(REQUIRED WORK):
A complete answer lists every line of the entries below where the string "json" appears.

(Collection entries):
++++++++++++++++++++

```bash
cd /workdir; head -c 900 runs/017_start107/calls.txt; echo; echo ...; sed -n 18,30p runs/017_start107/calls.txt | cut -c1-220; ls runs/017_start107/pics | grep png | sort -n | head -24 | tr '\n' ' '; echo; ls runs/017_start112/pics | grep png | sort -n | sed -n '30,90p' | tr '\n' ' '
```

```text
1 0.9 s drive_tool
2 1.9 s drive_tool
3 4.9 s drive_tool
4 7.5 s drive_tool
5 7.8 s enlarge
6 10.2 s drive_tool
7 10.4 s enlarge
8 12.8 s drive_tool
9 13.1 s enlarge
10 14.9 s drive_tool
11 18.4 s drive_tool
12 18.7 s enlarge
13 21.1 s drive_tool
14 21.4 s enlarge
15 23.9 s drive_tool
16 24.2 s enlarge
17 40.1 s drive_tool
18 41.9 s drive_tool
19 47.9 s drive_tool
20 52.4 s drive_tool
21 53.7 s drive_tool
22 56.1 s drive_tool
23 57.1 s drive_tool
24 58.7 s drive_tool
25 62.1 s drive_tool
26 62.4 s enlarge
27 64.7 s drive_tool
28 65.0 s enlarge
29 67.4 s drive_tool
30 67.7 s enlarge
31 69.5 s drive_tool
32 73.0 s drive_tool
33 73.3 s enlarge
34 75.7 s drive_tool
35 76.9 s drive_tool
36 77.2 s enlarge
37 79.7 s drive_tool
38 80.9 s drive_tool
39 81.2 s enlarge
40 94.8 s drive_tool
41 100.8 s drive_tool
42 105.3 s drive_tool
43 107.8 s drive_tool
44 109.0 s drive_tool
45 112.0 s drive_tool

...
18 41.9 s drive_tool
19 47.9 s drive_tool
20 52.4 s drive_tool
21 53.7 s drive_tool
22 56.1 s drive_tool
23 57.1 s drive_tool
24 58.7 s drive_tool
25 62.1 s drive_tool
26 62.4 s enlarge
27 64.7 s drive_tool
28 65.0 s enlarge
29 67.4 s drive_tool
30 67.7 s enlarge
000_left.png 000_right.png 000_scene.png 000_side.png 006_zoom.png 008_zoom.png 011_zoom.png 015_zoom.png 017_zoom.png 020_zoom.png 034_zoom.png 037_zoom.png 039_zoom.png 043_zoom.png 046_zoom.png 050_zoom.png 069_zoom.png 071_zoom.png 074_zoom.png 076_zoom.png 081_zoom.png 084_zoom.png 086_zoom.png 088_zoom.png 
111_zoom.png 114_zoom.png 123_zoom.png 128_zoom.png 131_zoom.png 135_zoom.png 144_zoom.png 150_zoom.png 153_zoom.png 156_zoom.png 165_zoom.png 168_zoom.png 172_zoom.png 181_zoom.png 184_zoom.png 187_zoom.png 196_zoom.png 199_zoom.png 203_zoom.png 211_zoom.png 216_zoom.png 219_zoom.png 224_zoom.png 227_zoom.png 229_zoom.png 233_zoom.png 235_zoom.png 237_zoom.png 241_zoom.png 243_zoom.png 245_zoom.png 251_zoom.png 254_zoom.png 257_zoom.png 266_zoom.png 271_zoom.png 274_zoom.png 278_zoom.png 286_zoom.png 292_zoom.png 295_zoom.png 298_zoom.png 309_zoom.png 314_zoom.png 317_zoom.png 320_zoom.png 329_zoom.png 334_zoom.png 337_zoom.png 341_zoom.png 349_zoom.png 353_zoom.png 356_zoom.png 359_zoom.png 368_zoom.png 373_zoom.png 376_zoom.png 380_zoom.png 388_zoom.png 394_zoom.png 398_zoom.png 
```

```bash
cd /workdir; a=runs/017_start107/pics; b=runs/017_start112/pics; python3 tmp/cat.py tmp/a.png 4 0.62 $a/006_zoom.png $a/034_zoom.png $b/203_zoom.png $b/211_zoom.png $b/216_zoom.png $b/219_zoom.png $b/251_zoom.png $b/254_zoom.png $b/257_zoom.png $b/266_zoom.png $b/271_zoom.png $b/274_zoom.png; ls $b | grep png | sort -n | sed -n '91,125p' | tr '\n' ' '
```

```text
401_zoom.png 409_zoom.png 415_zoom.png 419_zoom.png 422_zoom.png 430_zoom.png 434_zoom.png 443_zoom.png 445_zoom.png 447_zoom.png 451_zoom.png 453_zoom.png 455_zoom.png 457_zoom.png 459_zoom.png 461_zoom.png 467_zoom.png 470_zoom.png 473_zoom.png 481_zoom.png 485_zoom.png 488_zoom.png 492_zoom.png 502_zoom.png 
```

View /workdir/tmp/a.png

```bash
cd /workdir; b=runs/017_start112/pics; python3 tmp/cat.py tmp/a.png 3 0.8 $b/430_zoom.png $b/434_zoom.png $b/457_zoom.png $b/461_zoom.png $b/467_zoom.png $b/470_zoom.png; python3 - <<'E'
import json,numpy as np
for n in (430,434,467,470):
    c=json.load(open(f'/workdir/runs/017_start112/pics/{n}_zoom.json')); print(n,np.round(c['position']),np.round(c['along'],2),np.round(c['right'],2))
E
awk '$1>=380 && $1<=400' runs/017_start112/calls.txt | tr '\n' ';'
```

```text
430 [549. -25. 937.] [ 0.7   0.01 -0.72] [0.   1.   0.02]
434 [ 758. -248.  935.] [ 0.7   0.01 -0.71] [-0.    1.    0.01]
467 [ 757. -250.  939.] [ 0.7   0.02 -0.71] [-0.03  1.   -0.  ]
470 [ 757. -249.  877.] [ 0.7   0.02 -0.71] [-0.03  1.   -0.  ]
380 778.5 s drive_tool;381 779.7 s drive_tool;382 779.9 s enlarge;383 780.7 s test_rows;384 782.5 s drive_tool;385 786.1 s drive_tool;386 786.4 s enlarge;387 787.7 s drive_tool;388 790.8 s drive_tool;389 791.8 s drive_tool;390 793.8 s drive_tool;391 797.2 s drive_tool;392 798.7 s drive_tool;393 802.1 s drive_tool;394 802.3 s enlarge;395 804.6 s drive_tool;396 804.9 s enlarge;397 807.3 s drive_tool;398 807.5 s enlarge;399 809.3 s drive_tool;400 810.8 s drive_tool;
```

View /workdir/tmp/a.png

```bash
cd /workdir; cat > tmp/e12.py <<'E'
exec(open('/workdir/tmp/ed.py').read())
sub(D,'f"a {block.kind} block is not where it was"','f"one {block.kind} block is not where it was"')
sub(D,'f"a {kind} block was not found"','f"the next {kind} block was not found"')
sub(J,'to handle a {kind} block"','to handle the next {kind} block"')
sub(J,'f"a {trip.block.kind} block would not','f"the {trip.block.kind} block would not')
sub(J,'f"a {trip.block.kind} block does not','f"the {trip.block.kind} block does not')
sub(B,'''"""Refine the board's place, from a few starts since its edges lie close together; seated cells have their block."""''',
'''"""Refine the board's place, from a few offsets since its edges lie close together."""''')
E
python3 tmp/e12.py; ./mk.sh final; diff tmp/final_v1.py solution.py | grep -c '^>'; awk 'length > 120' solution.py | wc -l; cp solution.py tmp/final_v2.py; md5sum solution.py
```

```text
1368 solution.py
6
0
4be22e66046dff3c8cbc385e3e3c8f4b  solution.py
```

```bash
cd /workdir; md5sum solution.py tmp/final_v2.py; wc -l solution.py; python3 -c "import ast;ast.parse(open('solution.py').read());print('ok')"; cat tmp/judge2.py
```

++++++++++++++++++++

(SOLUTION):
import json,numpy as np
    c=json.load(open(f'/workdir/runs/017_start112/pics/{n}_zoom.json')); print(n,np.round(c['position']),np.round(c['along'],2),np.round(c['right'],2))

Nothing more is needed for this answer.